Having trained as a bricklayer in 1919-23,
Mogens Lassen was admitted to the Royal Danish Academy of Fine
Arts' School of Architecture, but also trained at a number of
drawing offices with, among others, Danish architect Tyge Hvass in
1925-34.
A trip to Paris in 1927-28 sparked Lassen's
interest in Le Corbusier's ideas about the home as a tool for a
freer lifestyle. Introducing mezzanine floors in high-ceilinged
rooms, for example, offered one way to free the home from the
constraints of habitual thinking.
Applying a similar, experimental approach,
Lassen designed homes where both function as well as the daylight
flooding in through the windows shaped the rooms, and where outdoor
spaces were just as carefully designed as the interiors.

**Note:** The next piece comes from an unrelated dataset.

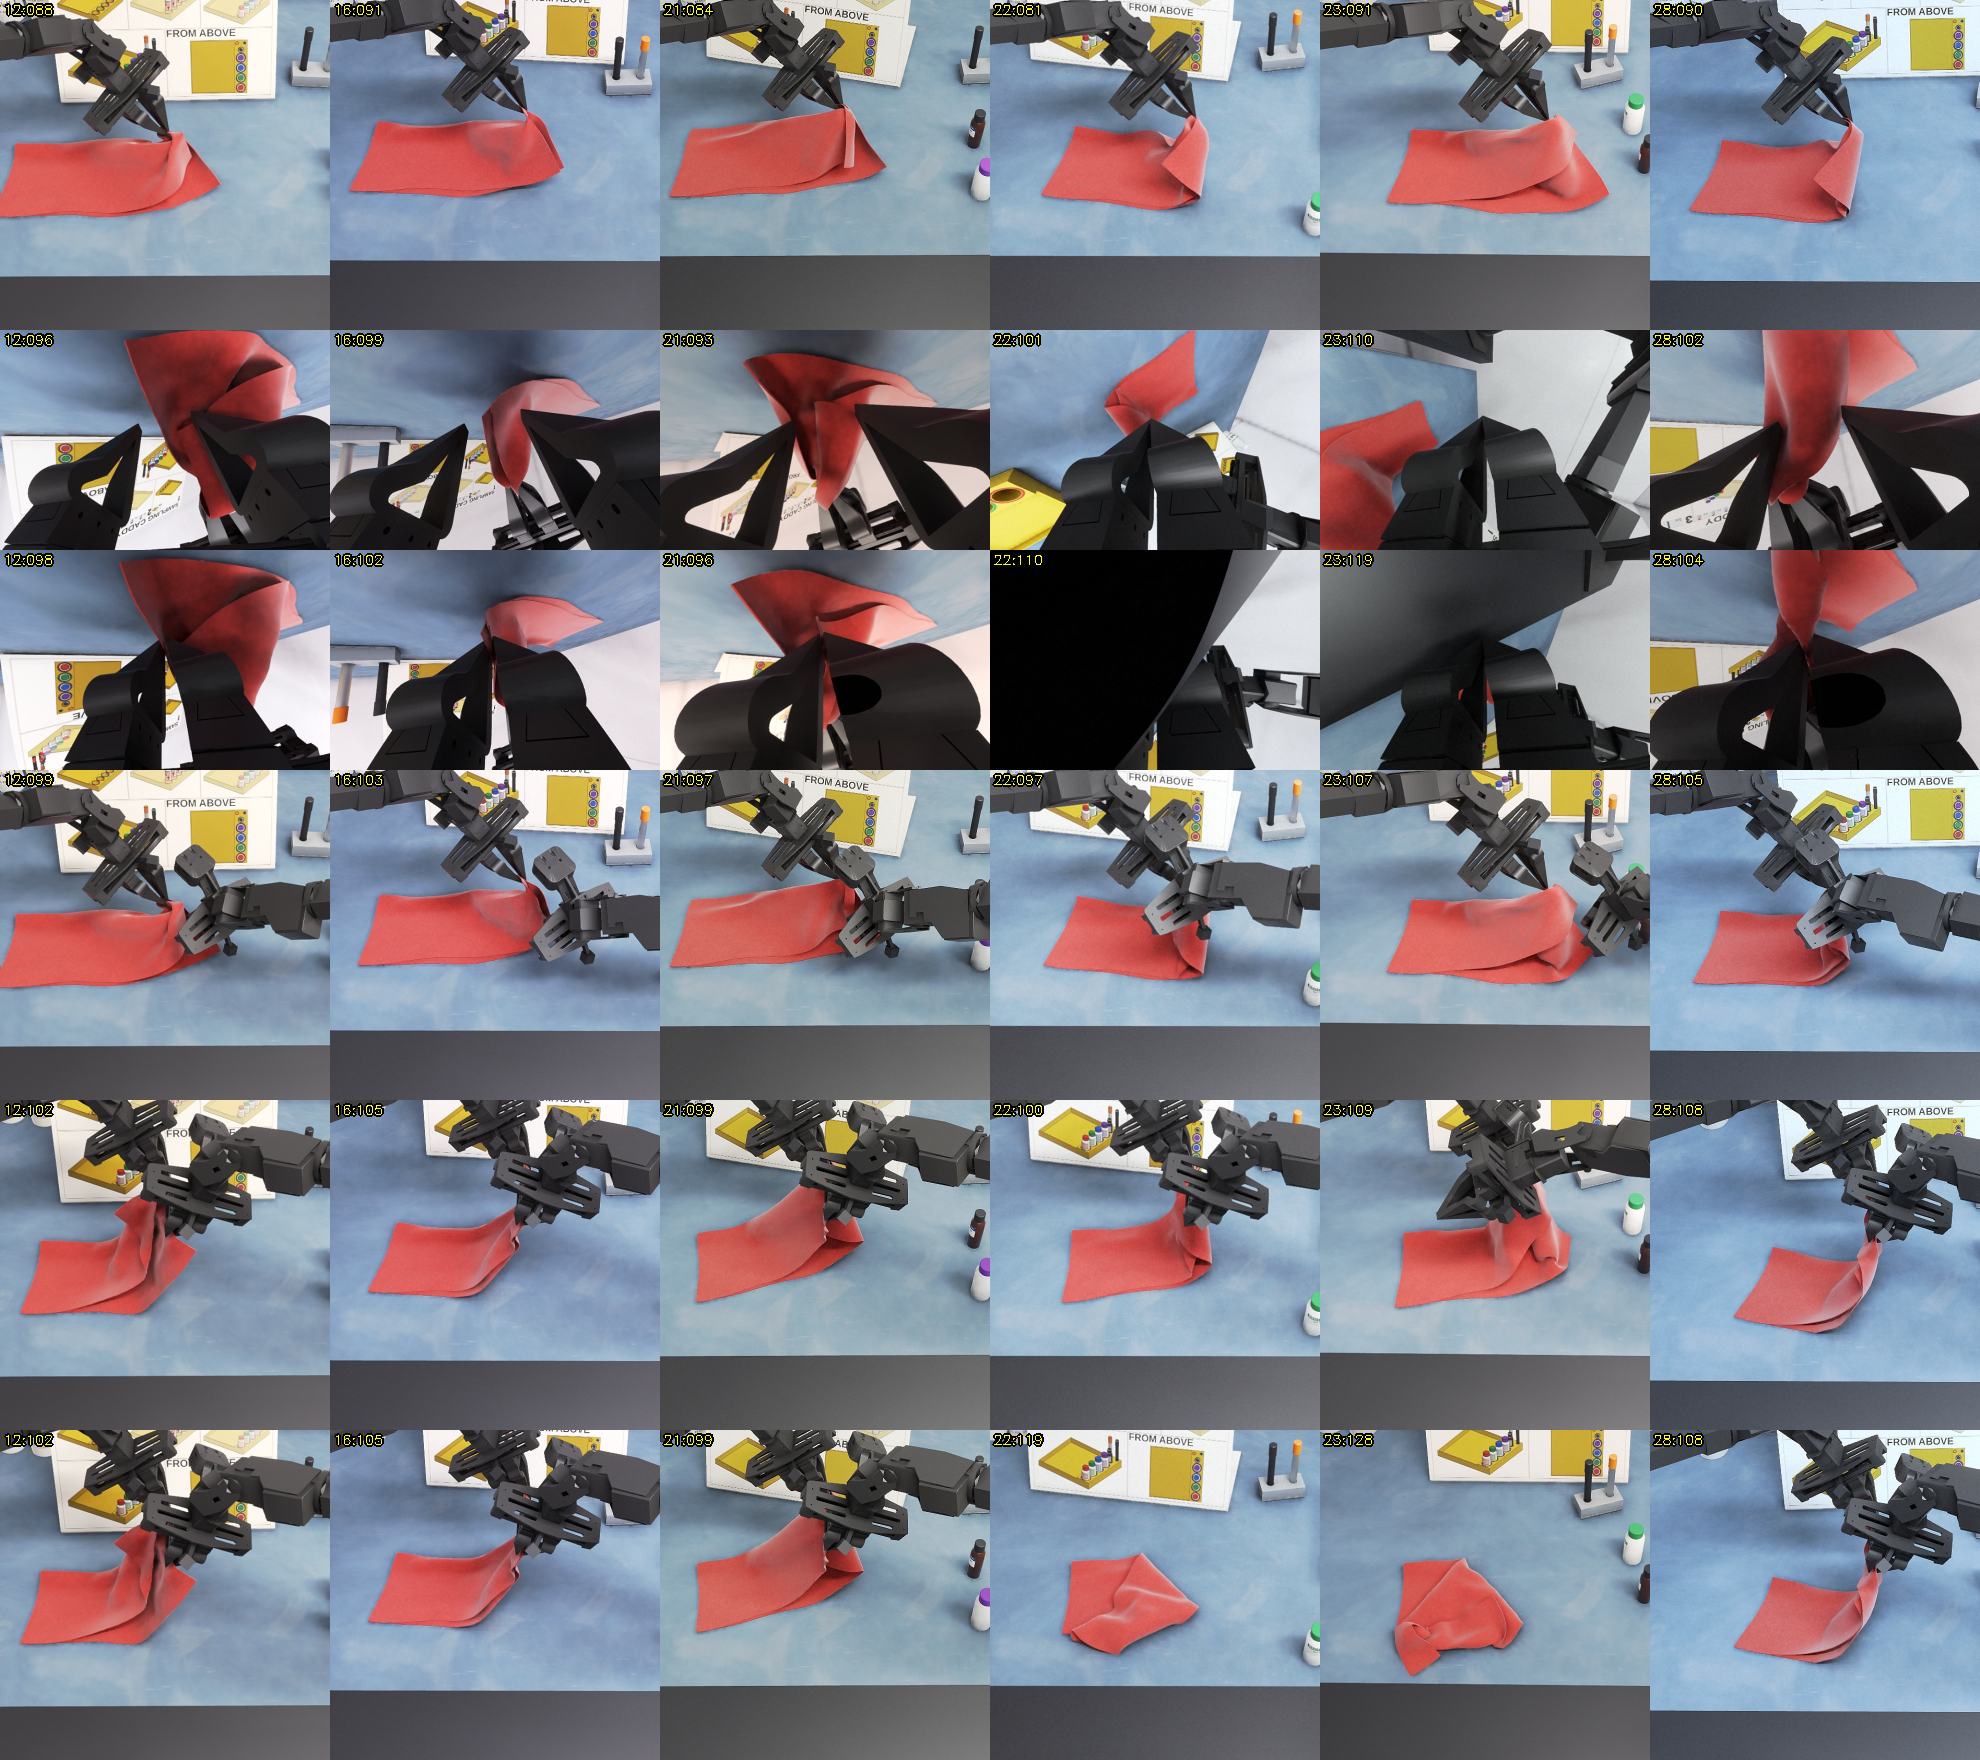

As an architect for "The Permanent Exhibition
of Danish Applied Arts and Industrial Design" in Copenhagen in
1939-67, Mogens Lassen was behind a number of exhibitions whose
style of presentation helped Danish applied art win international
recognition.
In addition to his many projects, villas, high-rise buildings,
sports complexes and shop interiors, he designed furniture,
furnishings and furnishing accessories.
Even if his steel furniture pieces from the
1930s are original examples of the innovations of international
modernism, it is, above all, his pieces of simple, functional
wooden furniture, like his folding Egyptian coffee table, that have
gone on to become furniture classics.
In 1971, Mogens Lassen was awarded the C.F.